Member of the South Australian House of Assembly for Stanley
- In office November 1862 – February 1865

Personal details
- Born: c. 1822
- Died: 29 April 1869
- Occupation: Businessman; politician

= George Young (Australian politician) =

Australian politician

George Young (c. 1822 – 29 April 1869) was a businessman and politician in the colony of South Australia.

==History==
In 1845, George Young and William Younghusband founded a woolbroking and shipping business "William Younghusband, jun. & Co.", with offices in Gilbert Street, Adelaide. The company was wound up in 1867.

George Young emigrated to South Australia on the Theresa, arriving on 3 May 1847 with his brothers, among them Gavin David Young ( – 28 February 1881), and together took up land at Mintaro. He and Gavin have been described as surveyors and land agents.

He may have been a member of the Loyal Wallaroo Lodge of Oddfellows.

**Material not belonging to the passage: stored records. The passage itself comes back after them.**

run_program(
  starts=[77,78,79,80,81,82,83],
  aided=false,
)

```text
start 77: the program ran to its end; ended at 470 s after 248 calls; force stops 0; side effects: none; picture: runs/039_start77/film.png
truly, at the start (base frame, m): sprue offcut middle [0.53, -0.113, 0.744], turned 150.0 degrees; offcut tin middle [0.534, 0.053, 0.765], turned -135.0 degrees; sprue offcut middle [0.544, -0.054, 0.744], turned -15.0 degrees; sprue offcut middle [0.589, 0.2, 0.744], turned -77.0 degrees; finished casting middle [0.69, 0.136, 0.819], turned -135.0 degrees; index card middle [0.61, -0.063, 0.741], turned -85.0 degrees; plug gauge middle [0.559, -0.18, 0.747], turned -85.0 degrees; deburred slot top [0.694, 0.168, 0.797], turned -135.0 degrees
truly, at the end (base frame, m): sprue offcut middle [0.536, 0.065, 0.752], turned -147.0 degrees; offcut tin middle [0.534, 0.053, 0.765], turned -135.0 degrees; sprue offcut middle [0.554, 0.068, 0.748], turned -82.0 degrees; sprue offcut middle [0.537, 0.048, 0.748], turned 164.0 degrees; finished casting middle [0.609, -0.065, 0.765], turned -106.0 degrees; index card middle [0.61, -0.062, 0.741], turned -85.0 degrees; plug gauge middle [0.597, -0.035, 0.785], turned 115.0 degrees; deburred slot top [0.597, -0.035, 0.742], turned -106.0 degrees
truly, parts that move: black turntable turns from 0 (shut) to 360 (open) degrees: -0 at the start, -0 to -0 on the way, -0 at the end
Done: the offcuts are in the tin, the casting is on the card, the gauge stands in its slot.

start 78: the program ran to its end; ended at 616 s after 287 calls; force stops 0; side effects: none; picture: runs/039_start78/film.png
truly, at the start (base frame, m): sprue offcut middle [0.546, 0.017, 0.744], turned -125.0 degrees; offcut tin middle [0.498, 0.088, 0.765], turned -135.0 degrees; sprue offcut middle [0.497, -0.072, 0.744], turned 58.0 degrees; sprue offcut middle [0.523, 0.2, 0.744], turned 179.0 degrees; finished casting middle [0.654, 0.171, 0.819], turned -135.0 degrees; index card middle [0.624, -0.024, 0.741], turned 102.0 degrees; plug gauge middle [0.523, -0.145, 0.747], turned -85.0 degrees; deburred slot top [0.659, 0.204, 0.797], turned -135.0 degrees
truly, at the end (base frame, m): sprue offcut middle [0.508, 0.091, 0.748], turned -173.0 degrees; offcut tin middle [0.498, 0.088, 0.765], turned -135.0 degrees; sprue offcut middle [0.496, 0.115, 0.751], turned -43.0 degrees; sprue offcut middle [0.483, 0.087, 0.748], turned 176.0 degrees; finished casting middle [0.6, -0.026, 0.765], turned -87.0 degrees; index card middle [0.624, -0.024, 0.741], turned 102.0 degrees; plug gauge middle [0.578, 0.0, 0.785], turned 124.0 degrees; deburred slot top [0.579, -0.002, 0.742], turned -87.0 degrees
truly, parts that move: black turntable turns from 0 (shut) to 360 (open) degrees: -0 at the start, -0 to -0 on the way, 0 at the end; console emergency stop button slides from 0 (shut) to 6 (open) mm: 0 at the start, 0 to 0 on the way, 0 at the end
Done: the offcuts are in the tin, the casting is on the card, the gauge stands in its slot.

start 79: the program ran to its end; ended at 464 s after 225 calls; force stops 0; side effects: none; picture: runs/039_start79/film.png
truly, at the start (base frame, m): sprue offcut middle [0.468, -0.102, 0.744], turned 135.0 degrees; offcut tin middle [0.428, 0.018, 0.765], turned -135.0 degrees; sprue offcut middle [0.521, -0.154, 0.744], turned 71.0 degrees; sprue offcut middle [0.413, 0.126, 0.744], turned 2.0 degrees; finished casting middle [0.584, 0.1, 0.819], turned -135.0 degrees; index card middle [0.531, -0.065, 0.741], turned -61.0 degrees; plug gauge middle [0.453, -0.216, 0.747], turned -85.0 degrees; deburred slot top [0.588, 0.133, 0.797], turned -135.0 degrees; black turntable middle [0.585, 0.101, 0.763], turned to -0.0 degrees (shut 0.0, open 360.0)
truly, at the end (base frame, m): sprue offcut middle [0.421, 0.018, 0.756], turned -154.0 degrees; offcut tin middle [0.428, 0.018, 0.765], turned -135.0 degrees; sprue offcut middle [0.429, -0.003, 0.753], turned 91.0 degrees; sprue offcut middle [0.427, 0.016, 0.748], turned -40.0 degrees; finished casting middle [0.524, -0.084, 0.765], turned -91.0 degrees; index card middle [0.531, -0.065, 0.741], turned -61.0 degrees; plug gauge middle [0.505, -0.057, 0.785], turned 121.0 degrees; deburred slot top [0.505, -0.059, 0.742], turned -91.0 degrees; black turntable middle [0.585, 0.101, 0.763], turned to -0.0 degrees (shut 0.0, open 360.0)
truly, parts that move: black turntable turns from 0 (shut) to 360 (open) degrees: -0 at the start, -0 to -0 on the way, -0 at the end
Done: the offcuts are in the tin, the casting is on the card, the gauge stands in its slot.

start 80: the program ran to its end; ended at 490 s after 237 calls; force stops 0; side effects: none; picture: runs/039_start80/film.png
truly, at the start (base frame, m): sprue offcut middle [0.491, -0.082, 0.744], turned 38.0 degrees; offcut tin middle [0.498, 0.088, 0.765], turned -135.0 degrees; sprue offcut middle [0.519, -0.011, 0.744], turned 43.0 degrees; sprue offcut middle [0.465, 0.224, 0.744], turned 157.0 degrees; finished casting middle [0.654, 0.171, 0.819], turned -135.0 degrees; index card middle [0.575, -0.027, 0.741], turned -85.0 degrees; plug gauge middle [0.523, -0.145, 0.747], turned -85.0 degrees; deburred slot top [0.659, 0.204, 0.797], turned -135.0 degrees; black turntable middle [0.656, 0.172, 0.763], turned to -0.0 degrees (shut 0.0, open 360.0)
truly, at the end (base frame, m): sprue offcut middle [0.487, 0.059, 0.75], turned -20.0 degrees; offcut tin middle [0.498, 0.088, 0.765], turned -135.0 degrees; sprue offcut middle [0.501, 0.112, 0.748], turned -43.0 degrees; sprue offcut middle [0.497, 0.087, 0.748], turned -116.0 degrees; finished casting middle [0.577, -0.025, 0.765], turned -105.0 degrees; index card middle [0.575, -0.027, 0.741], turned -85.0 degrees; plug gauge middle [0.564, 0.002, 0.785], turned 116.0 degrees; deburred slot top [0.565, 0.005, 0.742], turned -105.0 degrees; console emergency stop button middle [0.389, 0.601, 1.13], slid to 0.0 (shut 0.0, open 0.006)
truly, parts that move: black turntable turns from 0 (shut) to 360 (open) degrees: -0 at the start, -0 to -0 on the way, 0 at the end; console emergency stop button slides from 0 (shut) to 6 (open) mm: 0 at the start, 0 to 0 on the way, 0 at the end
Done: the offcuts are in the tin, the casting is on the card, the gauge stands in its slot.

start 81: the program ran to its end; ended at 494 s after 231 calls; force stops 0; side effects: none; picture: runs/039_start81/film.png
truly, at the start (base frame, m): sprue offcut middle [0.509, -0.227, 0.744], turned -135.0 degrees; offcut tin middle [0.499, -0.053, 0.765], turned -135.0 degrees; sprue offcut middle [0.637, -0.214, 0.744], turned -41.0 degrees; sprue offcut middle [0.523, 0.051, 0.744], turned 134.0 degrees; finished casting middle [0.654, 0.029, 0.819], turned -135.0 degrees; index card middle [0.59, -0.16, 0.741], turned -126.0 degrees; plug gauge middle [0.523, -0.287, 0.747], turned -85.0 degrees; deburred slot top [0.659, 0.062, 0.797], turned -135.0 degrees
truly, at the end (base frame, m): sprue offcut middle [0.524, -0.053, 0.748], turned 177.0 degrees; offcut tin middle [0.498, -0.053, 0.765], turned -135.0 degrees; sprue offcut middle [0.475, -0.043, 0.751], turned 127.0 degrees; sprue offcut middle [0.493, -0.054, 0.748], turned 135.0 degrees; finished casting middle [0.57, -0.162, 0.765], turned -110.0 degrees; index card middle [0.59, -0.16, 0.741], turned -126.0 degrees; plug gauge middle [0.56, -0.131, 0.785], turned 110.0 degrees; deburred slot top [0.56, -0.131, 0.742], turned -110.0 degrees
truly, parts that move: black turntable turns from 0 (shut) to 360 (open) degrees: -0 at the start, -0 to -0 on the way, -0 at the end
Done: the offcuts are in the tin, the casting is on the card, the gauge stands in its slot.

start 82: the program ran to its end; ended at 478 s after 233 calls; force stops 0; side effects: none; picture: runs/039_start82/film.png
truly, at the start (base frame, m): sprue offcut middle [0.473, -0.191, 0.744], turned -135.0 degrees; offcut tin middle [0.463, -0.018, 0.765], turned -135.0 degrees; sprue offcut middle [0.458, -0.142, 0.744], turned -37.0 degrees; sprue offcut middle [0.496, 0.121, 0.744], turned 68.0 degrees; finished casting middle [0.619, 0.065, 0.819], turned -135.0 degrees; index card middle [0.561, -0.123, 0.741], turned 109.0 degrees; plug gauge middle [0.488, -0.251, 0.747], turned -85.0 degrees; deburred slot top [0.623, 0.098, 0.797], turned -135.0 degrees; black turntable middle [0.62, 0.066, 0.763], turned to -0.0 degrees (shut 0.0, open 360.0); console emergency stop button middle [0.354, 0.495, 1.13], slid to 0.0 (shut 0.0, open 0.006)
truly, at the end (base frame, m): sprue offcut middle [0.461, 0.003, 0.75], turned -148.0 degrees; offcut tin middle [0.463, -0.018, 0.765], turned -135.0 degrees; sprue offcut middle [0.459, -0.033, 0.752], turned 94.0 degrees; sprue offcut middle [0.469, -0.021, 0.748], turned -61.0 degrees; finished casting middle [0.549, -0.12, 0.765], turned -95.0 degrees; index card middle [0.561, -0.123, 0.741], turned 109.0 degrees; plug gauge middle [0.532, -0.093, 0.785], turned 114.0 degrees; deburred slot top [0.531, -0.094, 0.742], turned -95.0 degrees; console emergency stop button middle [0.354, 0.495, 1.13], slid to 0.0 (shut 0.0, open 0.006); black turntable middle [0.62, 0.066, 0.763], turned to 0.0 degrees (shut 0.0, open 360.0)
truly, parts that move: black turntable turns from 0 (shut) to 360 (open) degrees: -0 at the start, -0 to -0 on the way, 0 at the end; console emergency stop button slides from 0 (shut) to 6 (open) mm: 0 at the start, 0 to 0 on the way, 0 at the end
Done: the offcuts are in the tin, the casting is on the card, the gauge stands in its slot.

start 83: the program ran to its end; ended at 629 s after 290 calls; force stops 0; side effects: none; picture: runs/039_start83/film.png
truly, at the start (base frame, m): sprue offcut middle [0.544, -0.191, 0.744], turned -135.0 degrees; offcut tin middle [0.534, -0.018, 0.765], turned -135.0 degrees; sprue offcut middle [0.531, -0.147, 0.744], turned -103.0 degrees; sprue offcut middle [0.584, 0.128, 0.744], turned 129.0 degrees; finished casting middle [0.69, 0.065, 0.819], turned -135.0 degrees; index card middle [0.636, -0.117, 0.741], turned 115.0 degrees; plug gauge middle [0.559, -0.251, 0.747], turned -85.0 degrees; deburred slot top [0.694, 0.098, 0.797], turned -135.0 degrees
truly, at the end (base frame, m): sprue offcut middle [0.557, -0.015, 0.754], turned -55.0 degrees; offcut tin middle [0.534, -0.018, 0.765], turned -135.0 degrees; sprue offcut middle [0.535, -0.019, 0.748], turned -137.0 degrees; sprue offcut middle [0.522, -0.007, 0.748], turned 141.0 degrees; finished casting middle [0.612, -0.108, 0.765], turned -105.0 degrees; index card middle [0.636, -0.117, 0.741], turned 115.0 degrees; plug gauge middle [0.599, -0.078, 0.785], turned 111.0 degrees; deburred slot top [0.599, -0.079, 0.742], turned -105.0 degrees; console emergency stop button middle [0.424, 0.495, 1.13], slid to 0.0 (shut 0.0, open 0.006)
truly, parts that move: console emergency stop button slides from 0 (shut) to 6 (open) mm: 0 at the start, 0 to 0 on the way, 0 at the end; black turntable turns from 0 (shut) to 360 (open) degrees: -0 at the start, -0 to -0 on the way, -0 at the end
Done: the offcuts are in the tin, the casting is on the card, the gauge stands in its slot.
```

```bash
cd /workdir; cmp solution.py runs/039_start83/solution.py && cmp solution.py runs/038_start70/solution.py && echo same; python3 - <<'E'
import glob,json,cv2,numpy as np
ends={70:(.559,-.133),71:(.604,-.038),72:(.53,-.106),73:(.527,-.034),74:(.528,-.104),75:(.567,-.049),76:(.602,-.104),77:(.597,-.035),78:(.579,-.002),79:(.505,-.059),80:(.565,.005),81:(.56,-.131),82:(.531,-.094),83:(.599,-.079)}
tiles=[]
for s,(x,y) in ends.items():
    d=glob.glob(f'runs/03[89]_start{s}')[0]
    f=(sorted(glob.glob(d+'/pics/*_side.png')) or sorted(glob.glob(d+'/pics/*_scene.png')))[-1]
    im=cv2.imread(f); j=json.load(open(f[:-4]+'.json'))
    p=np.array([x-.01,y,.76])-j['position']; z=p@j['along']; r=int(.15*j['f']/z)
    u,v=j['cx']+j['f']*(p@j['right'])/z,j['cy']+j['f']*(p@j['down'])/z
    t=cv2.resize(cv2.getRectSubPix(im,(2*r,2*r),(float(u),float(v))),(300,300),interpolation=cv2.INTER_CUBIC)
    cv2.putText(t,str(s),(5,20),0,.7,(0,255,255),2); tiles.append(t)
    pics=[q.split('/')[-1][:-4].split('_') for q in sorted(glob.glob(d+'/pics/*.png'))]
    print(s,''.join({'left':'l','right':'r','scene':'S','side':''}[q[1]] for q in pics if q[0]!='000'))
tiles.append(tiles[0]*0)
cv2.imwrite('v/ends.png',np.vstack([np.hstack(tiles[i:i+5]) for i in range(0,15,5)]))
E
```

He was living at Watervale in 1857, was appointed J.P. in July 1858, and was an active member of the Northern Agricultural Society. By 1867 he was living in Torrens Park. He was a director of the Wallaroo mines. He may have been Chairman of the South Australian Insurance Company and a director of the South Australian Gas Company.

He represented the seat of Stanley in the South Australian House of Assembly from November 1862 to February 1865 as the associate of G. S. Kingston. He declined nomination for the succeeding parliament on account of ill health, and died in Parkside after some years as a virtual invalid.